According to Greek mythology, the goddess Nemesis tricked the handsome hunter Narcissus into falling in love with the beauty of his own reflection. Narcissus did not recognize that his reflection was simply an image, and so he gazed at his own likeness until he died.

Carvaggio’s depiction of Narcissus’s fatal gaze at his own reflection.

Although not as handsome as Narcissus, the Greek inventor Archimedes of Syracuse did understand that light reflects from shiny surfaces, and that — under the right circumstances — those reflections can fool us by projecting realistic virtual images.  He also understood the focusing power of mirrors, and, according to ancient legends, Archimedes designed a parabolic arrangement of mirrors that focused several reflections from the sun onto one location, which, in the process, created a ray of heat capable of setting a ship on fire. The Archimedes heat ray legend may or may not be true, but the principle of reflection on which the legend is based is valid.

The basic rule for the reflection of light is simple: when a light ray falls upon a shiny surface like a mirror it reflects so that the angle of reflection is equal to the angle of incidence. To keep track of the angles that are involved we typically use the Greek letter  (pronounced “theta”) with a subscript i to denote the angle of incidence, and the Greek letter θ with a subscript r to denote the angle of reflectance. We say that

\theta_r = \theta_i,

and this means, for example, that a light ray that strikes the mirror at an angle of 10 degrees will reflect at an angle of 10 degrees.

The law of reflection: the angle of reflection is equal to the angle of incidence.

Every time we use a mirror as an aid in combing our hair or brushing our teeth, we react to — and subconsciously adjust for — the consequences of this rule. But this important law of optics is also used in more deliberate ways by optical engineers when they design sophisticated mirrors for state-of-the-art telescopes that enable astronomers to observe and study distant planets, stars, and galaxies.

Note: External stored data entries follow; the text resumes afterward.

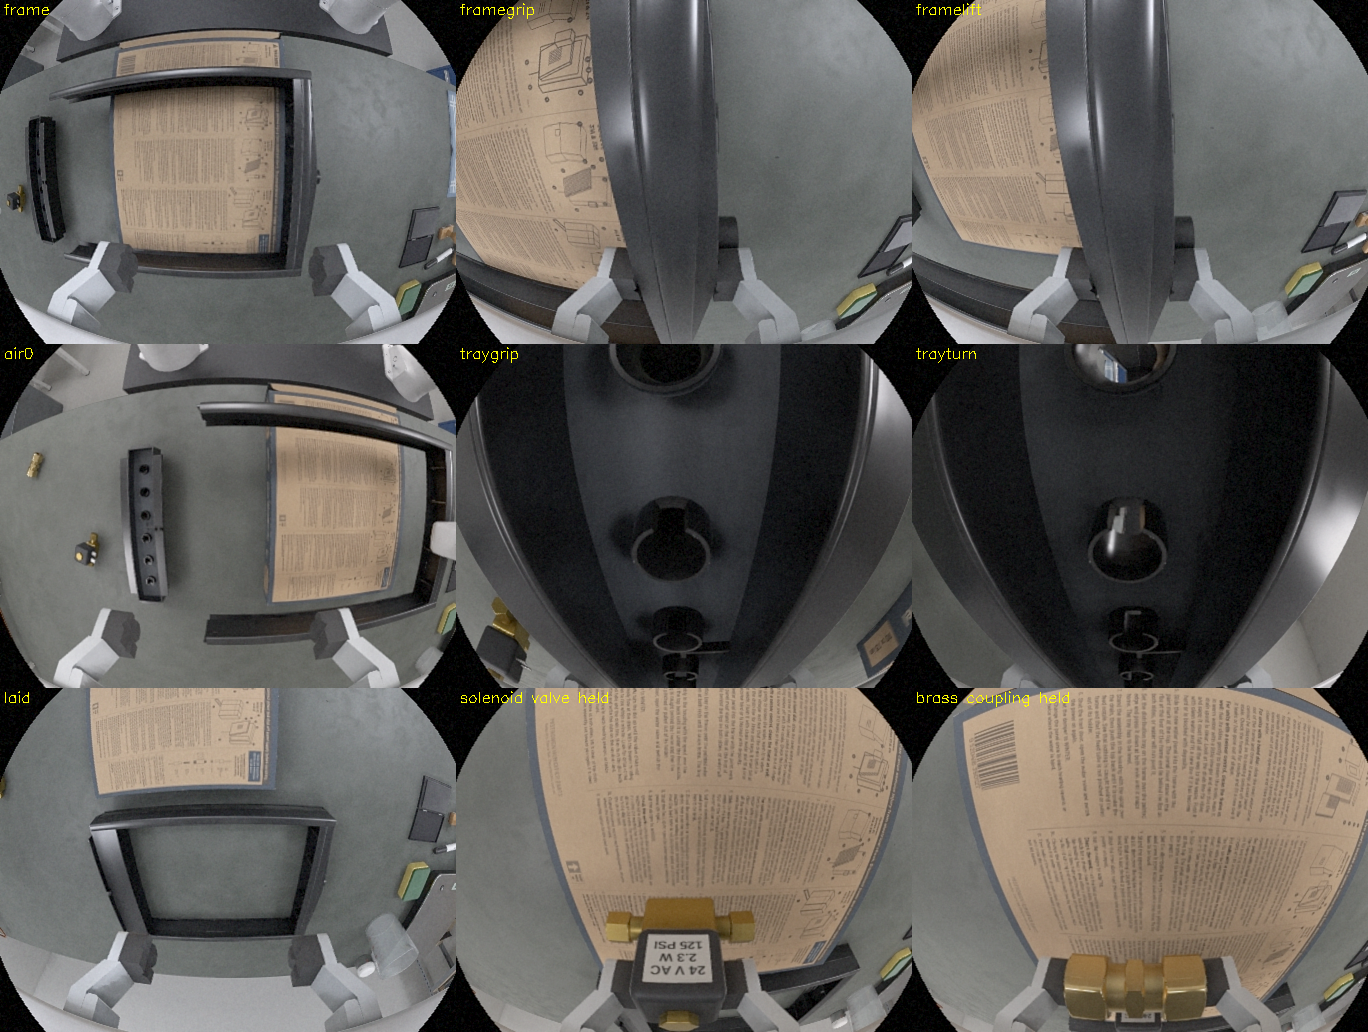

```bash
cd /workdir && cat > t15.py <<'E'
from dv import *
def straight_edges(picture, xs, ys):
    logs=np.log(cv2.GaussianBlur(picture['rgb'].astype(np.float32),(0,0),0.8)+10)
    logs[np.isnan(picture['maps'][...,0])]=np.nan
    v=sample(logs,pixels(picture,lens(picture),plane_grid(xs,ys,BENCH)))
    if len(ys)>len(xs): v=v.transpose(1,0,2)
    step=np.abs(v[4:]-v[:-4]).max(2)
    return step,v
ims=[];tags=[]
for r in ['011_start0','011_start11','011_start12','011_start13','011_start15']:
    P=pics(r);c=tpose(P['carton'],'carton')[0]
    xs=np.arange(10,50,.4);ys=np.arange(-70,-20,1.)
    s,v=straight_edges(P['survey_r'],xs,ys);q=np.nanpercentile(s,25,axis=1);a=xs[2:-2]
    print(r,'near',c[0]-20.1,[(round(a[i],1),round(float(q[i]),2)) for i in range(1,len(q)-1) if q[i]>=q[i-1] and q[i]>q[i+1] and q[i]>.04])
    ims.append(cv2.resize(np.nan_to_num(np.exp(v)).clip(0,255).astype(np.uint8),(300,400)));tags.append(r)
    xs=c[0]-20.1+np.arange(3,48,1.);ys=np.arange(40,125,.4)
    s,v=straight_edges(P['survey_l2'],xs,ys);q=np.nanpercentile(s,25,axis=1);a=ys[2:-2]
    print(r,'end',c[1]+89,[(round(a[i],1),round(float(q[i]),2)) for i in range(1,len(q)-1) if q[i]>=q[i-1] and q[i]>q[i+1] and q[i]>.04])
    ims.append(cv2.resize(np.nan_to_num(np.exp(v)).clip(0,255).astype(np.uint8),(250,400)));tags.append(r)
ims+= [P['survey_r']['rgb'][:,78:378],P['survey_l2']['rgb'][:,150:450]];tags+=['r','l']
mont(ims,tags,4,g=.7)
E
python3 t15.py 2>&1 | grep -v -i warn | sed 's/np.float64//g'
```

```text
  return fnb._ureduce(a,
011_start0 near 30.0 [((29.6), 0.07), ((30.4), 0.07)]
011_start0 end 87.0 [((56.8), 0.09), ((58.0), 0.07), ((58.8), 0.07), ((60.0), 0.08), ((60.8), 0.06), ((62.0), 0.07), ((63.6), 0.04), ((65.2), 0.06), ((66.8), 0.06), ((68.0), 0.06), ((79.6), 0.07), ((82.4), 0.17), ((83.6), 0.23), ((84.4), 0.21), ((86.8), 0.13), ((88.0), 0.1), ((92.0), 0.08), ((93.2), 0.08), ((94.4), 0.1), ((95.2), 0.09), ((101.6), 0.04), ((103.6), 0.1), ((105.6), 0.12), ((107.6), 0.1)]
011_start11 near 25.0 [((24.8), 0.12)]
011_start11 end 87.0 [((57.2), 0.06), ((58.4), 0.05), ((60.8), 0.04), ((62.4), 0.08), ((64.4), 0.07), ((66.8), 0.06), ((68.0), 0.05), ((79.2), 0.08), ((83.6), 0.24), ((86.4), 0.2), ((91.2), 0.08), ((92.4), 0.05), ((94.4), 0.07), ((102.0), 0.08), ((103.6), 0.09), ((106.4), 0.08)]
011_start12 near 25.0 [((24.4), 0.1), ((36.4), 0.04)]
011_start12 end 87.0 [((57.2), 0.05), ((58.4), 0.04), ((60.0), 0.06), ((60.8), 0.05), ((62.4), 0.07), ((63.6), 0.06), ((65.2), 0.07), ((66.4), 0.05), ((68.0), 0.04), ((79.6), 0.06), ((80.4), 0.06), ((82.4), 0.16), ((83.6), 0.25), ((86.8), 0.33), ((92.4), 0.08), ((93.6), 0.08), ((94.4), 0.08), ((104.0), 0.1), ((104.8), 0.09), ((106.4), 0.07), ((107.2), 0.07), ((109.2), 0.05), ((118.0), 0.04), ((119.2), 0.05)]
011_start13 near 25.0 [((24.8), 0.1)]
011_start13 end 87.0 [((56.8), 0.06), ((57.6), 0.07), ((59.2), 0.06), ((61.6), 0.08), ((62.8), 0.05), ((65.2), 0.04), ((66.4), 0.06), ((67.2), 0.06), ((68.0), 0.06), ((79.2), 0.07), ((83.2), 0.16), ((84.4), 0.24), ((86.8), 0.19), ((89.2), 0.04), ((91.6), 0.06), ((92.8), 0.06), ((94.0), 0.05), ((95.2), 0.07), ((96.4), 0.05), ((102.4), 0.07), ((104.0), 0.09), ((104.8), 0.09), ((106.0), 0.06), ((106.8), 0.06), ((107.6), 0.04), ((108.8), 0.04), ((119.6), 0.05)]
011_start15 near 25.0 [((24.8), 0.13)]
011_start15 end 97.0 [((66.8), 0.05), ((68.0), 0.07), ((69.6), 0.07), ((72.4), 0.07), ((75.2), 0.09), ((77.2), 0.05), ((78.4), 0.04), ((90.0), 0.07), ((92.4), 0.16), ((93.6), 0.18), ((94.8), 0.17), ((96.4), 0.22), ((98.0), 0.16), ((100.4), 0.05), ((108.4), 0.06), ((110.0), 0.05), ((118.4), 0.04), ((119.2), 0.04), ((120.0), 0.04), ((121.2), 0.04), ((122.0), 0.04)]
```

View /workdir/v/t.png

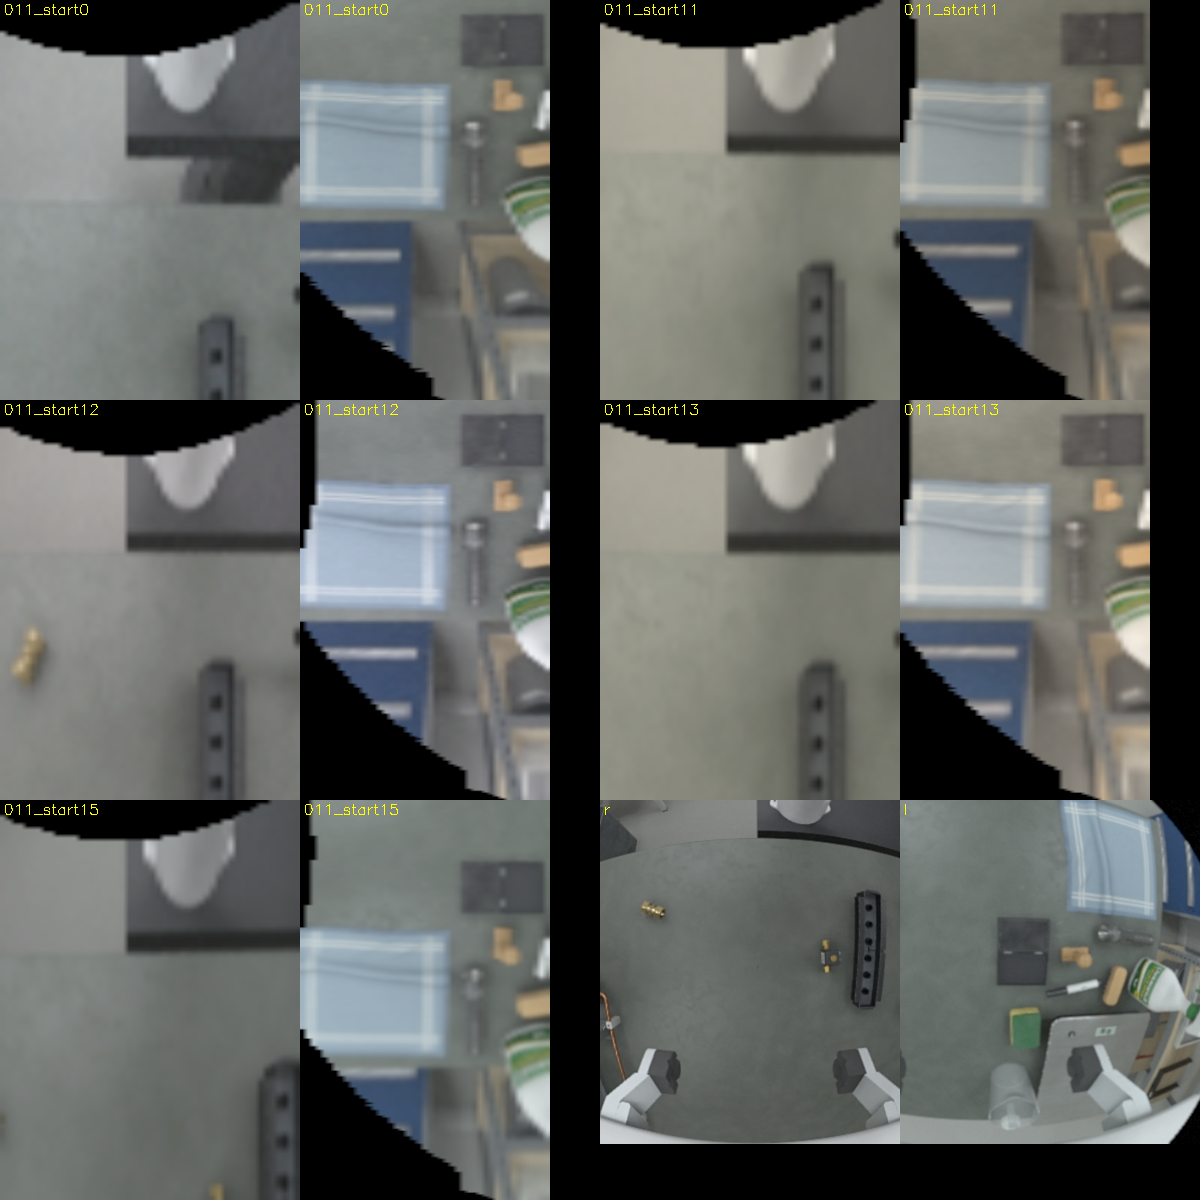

As they did with Narcissus, the reflections from a mirror can fool us into believing that an object is behind a mirror when it is actually in front. This deception is due to the fact that the reflected rays are identical to those that would originate from a source that is located behind the mirror. Optical scientists call this apparent source of light behind the mirror a virtual image, alluding to the fact that the image does not really exist, but the rays we see are virtually the same as those that would come from this image if it did. Microscopes, telescopes, and binoculars are other optical instruments that form virtual images.

The reflections from a mirror bend the light rays in a way that can make us think an object is behind a mirror when it is actually in front. The image we see behind the mirror is called a virtual image.

The law of reflection holds for curved mirrors exactly as it does for flat mirrors. For curved mirrors, though, we must be more careful when we specify the angles of incidence and reflection. To do this, we define a direction that is normal to the mirror at each position on its surface. The normal direction is perpendicular to the surface at the particular position, and extends from the surface in a way that makes the shape of a ’T’. Any place that a light ray strikes the mirror the reflected ray will deviate from the normal direction by exactly the same angle as the incident ray. With curved mirrors, then, it is possible to make the virtual image seem farther from or closer to the mirror’s surface, and it is possible to distort the image like the ’fun house’ mirrors at carnivals and circuses.

The normal directions on the surface of a mirror area perpendicular to the surface at each particular position.

Even when the surface of a mirror has an irregular shape, each reflected ray obeys the law of reflection.

The light rays from an object that is very far away – like the sun or a distance star or planet – will appear to be parallel when observed over a limited region. If a mirror is constructed with an appropriately curved surface, it is possible to bend these parallel rays in a way that brings them all to focus in one spot. Because a mirror like this brings the light into focus and creates an image that can be recorded by film or detectors, optical scientists refer to the focused light as a real image, alluding to the fact that the image can be recorded. If the rays originate from a spot in the scene that is displaced to the right or left of center, then the rays from that spot will remain parallel, but they will slope to the right or left corresponding to the displacement of the spot. This causes the corresponding point of focus for that spot to move to the left or right, and, as a result, we can obtain faithful images of complicated scenes.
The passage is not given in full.